If your land is covered by the Natural Assets Code (priority vegetation) and/or the Scenic Protection Area, argue those overlays already make damaging development discretionary. Nick Heath confirmed this at Kettering West [02:33:54]: the overlay carries the load on vegetation clearance regardless of zone.

2

Challenge the landscape-values evidence on your locality.

Community consultation required under STRLUS CV4.1 has not occurred on the IreneInc statement (Day 1 finding, carried forward). On Day 2, the statements did not clearly discriminate Tinderbox East from Howden.

3

Challenge the risk rating.

Low/medium/high ratings remain judgement calls. Kate operationalised them on Day 2 but the panel accepted them only as a rule of thumb, not a defined threshold.

4

Do not assume visible rural activity is required for RLZ.

Confirmed and applied across multiple localities on Day 2: Howden, Albion Heights, Kingston West additions.

5

Ask for landscape values to be embedded.

If your locality's values are not in the scheme as Local Area Objectives or equivalent, argue LCZ is premature.

6NEW

If you are on Tinderbox East, the Bonnet Hill LDRZ pocket, or a small cleared residential lot inside LCZ:

The panel has flagged these as the weakest recommendations. Well-evidenced representations will land.

7NEW

Co-ordinate with neighbours locality-by-locality.

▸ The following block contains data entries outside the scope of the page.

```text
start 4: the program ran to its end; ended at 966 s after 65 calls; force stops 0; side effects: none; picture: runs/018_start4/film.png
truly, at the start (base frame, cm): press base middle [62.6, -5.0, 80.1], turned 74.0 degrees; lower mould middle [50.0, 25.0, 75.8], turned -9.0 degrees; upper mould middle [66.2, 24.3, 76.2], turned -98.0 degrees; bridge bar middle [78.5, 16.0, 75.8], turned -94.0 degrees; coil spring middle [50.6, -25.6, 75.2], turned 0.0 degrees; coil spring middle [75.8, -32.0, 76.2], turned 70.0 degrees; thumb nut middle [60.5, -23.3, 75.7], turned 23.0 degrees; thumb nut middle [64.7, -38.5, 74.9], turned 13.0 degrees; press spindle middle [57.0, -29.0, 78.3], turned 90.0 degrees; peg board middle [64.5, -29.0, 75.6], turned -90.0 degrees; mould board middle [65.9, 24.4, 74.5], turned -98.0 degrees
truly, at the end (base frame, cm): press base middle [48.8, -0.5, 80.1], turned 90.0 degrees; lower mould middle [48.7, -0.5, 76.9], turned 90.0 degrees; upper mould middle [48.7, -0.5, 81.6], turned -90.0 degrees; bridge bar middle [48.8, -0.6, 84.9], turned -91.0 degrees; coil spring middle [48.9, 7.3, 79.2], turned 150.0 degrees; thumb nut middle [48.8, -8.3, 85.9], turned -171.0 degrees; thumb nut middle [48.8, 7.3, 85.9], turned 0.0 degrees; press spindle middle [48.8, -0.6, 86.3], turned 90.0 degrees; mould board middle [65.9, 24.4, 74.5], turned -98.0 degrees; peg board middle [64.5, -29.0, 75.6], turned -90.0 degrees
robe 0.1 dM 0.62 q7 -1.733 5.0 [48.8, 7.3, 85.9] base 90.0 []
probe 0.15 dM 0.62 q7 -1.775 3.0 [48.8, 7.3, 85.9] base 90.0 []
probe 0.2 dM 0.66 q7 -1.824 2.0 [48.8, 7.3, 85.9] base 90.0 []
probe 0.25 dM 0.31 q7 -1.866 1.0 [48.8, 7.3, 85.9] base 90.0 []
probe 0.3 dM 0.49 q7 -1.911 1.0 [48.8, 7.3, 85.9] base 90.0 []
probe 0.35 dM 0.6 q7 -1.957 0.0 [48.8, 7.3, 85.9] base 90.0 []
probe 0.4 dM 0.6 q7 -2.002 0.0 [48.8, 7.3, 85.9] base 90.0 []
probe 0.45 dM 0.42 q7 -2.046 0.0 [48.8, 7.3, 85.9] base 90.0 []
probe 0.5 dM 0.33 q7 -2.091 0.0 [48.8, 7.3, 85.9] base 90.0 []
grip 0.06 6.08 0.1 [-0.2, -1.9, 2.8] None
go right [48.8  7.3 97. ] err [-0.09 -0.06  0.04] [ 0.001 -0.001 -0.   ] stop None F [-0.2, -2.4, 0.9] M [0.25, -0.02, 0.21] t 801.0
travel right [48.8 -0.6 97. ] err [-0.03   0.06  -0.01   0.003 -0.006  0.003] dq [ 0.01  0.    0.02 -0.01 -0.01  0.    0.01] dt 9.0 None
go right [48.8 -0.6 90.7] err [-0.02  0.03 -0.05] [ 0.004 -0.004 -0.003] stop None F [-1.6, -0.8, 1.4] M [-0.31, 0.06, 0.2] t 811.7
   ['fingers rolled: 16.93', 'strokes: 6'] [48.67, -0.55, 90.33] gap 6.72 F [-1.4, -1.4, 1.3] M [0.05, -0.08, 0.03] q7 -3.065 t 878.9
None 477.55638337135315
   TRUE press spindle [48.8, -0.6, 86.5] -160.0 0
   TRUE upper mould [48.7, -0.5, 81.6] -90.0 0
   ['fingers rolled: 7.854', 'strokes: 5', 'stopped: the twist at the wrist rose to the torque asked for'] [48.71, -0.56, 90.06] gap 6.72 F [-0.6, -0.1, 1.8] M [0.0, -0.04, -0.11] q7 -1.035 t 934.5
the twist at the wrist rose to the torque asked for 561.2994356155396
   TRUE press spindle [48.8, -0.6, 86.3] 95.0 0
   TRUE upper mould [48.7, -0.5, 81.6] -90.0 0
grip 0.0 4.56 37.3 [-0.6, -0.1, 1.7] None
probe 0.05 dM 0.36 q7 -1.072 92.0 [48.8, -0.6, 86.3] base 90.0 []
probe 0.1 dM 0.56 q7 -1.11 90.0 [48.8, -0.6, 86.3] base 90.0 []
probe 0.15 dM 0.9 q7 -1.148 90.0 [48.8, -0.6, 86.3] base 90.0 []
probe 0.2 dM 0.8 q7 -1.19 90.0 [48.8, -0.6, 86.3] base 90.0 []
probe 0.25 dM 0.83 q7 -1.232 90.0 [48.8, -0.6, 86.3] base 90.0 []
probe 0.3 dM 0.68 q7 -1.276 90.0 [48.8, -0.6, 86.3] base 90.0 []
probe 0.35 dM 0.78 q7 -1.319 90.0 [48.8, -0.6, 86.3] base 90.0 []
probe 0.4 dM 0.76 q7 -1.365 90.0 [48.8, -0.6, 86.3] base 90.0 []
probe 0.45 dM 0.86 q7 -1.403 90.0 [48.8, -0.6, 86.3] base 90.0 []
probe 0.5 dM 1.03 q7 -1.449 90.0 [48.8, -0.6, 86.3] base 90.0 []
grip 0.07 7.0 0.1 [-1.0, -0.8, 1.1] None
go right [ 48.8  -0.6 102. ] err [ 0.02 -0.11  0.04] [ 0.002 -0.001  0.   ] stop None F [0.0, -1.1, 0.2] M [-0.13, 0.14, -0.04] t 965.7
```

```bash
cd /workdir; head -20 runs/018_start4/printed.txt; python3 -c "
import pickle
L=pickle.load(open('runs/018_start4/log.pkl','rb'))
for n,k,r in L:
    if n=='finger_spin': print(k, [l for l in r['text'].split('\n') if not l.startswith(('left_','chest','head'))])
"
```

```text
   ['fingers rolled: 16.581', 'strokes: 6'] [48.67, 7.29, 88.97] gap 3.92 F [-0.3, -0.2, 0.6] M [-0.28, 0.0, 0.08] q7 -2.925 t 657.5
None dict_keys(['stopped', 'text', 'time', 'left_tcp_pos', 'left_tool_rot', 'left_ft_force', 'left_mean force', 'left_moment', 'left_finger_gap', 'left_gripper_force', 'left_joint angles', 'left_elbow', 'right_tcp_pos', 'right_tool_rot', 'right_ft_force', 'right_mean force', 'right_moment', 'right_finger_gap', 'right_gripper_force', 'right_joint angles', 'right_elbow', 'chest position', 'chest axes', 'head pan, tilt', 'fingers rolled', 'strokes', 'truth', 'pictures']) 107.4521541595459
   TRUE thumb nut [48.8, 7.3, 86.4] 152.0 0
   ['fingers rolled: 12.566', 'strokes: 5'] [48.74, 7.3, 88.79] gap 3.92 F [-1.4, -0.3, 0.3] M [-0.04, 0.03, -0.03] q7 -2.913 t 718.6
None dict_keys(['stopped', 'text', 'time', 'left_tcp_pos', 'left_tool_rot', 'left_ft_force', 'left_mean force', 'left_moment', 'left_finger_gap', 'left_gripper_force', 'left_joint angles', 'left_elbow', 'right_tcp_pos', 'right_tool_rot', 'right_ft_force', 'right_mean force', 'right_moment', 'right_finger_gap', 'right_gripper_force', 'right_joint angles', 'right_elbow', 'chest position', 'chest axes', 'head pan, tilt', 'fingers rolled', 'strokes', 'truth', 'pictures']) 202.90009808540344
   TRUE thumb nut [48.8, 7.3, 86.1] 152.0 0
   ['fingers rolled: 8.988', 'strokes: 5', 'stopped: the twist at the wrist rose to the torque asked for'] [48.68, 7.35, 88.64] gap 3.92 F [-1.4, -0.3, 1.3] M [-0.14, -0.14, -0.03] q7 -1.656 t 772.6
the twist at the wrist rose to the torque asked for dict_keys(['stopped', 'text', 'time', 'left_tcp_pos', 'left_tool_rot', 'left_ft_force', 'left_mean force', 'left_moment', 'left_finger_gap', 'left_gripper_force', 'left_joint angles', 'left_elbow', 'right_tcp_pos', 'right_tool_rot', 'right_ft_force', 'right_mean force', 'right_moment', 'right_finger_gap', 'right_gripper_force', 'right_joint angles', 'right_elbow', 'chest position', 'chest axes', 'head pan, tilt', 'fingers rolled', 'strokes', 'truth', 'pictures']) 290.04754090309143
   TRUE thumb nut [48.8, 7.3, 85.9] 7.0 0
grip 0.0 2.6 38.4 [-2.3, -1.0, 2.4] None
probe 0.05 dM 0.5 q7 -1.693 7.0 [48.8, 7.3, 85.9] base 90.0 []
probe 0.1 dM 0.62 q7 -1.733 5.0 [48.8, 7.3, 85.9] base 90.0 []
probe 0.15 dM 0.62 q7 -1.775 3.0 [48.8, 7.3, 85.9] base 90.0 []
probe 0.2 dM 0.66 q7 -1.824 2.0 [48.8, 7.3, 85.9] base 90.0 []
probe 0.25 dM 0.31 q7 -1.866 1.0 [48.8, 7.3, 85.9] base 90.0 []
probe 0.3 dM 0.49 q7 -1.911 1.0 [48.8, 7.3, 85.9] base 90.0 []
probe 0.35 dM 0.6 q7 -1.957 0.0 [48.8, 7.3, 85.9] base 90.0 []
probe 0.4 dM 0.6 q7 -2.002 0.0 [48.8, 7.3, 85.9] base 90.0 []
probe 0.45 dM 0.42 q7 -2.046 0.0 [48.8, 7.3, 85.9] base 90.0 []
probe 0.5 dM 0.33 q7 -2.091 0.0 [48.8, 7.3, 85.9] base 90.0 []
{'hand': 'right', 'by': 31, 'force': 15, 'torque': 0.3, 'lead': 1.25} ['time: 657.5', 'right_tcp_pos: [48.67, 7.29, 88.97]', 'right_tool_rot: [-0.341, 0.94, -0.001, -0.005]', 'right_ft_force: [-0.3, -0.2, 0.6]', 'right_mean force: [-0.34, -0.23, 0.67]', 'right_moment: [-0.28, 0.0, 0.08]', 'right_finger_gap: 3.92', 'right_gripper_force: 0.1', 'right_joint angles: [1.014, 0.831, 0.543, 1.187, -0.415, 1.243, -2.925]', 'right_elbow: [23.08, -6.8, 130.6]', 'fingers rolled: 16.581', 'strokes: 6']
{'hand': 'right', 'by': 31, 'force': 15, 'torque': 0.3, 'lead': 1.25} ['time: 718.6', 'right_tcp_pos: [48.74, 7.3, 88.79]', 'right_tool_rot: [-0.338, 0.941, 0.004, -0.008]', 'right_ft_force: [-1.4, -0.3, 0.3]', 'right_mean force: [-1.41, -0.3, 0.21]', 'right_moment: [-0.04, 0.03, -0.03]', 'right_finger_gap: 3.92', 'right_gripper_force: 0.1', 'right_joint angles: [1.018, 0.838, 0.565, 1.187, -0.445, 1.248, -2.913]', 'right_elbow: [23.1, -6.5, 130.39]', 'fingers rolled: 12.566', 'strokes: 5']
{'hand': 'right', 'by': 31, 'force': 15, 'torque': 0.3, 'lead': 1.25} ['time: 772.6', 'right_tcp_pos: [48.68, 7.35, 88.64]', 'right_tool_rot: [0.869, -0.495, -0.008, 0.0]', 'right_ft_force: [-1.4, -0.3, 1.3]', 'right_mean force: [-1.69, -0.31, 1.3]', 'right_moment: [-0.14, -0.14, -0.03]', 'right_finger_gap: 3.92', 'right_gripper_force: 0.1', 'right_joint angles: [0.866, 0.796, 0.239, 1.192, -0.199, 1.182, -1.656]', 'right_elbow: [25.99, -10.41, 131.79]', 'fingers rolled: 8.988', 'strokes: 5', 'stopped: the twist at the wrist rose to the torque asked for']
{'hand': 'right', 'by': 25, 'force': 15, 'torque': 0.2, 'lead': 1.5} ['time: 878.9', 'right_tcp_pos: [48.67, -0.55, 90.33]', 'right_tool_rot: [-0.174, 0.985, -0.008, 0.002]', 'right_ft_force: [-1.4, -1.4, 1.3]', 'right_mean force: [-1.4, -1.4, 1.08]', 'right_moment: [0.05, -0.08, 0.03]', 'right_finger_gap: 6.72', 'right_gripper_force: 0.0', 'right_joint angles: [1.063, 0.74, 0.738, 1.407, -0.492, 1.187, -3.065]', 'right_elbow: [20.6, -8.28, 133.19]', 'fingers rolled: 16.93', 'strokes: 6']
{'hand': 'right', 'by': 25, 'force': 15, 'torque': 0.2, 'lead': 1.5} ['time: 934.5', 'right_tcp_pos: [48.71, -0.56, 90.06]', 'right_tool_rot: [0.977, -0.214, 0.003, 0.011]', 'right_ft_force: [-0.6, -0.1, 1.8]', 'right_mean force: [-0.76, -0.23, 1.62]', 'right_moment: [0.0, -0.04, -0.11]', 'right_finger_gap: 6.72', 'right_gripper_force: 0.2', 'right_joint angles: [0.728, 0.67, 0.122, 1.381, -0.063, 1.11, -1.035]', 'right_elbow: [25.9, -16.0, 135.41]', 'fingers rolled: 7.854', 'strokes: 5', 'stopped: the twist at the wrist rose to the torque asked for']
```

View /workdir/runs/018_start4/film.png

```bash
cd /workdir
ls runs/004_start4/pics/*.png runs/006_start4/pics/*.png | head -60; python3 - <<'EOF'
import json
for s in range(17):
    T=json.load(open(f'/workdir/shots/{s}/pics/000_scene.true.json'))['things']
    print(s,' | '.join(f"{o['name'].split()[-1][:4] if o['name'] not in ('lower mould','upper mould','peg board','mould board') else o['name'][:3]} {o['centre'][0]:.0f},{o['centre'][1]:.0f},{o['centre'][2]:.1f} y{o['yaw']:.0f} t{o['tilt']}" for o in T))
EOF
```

The Commission is organising hearings this way. A collective submission plus individual parcel variation is viable and was invited explicitly by Chair Heath.

8NEW

Do not rely on Council's "least restrictive alternative" framing.

The Commission will decide on Section 34 LPS criteria, not on Council's 16 March resolution.

9NEW

The evaluation framework is not a statutory instrument.

Kate Heckelmann's own concession [05:53:00]. It is a tool, not a rule: representations can depart from it with good evidence.

10NEW

Respond by midnight Monday 4 May 2026.

The deadline is hard and fast: Heath's words.

Scope limit: This guide reflects Day 2 only (approximately 7 hours of recording). Bruny Island is not covered: those localities will be dealt with in a future hearing after the Planning Authority completes its Specific Area Plan review (no earlier than 22 May 2026). Always check the primary recording, the IreneInc report, and the letter from the Commission about your specific property before finalising your representation.